Le Christ et la pécheresse par Henryk Siemiradzki, 1875

[Le musée russe, St. Pétersbourg]

Le Concile Vatican II est de retour dans l’actualité ces derniers temps, avec deux évêques éminents, soucieux de la tradition, qui revisitent des arguments bien connus d’interprétation conciliaire à la lumière de deux documents récents du Vatican, Amoris laetitia et la déclaration d’Abu Dhabi sur les religions du monde. Leurs analyses du Concile, les difficultés à réconcilier certaines expressions avec la tradition et l’effroyable effondrement de l’Église qui s’en est suivi – un effondrement que certains justifiaient même par l’«esprit» nébuleux du Concile – sont graves, même si les fidèles catholiques trouveront leurs prémisses et conclusions dignes de débat.

Pourtant, leurs analyses sont désormais également très familières. Blâmer le Concile pour les maux de l’Église est un cheval de bataille depuis maintenant 55 ans. À ce stade, quand il s’agit de discuter du Concile, l’observation fatiguée de l’Ecclésiaste me vient à l’esprit : « Il n’y a rien de nouveau sous le soleil. »

Quelques semaines plus tôt, alors que les messes publiques reprenaient après la suspension liée au coronavirus, une controverse peu remarquée m’avait impressionné, selon laquelle les problèmes dans l’Église aujourd’hui découlent de quelque chose de bien plus fondamental et simple que la formulation de documents que peu connaissent et moins encore ont lu. Lorsque la proposition a circulé d’avoir la messe sans réception de la Sainte Communion, certains fidèles et certains membres du clergé ont pâli. Leur problème n’était pas uniquement la privation de l’union avec notre Seigneur. C’était qu’ils ne voyaient pas du tout l’intérêt d’avoir la messe sans communion.

Une telle pensée découle d’un profond malentendu sur ce à quoi sert la messe – et le sacrifice qu’elle représente – : le salut des âmes. Et il n’est pas étonnant que le but du salut ait été oublié, puisque le péché, la réalité tyrannique dont nous devons être sauvés, a lui-même été délibérément banni de la vue, banalisé comme une psychose humaine, ou radié comme une obsession d’un passé non éclairé.

C’est la marginalisation du péché, plus que Vatican II ou quoi que ce soit d’autre, qui a transformé la vie de l’Église telle que nous la connaissons au cours du dernier demi-siècle. Toute notre foi et la structure de l’Église reposent sur trois actes : la création, la chute et la rédemption.
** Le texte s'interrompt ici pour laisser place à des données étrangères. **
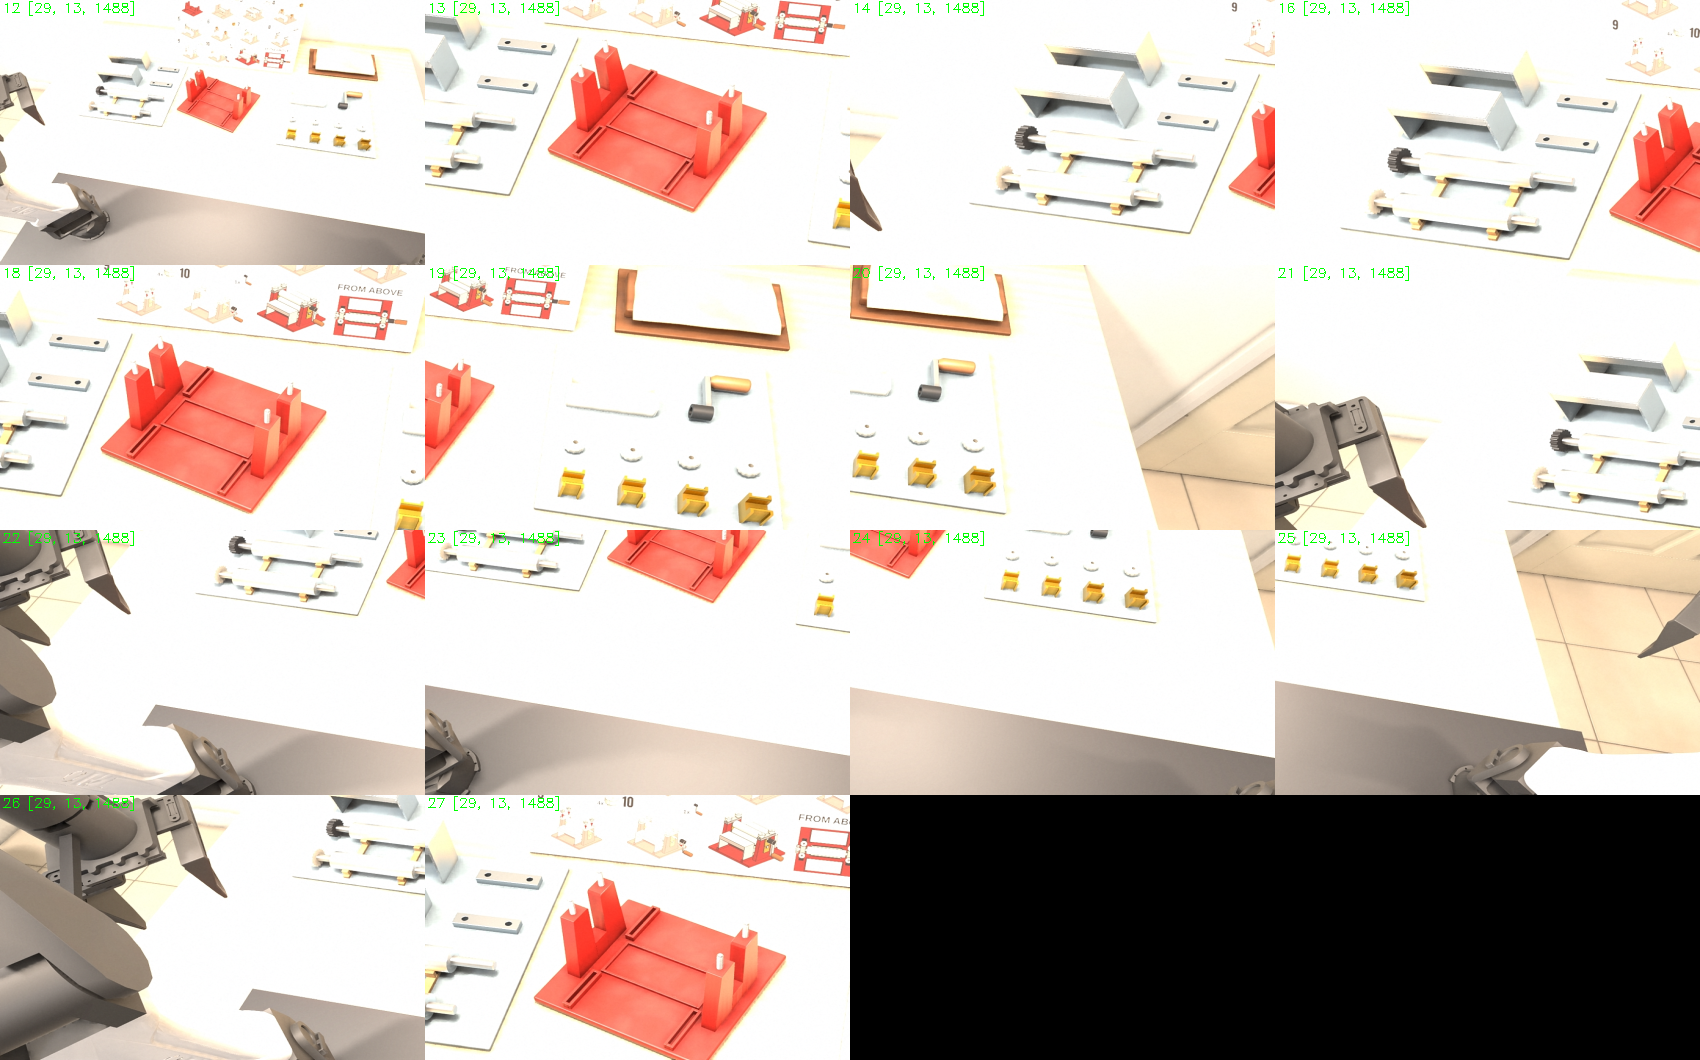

En rejetant la chute et tout le péché qui l’a suivie, la compréhension de la rédemption prend nécessairement un nouveau sens.

Si Jésus n’avait pas besoin de nous racheter du péché, alors les doctrines essentielles et l’économie sacramentelle doivent être repensées. Examinons :

* On a cessé de souligner que Jésus-Christ est notre Sauveur, qui a sacrifié sa vie pour expier nos péchés. Au lieu de cela, les images de « Jésus est mon pote » sont devenues populaires. Sans un message de salut, Jésus fut réduit à un « grand maître moral », à égalité avec Socrate.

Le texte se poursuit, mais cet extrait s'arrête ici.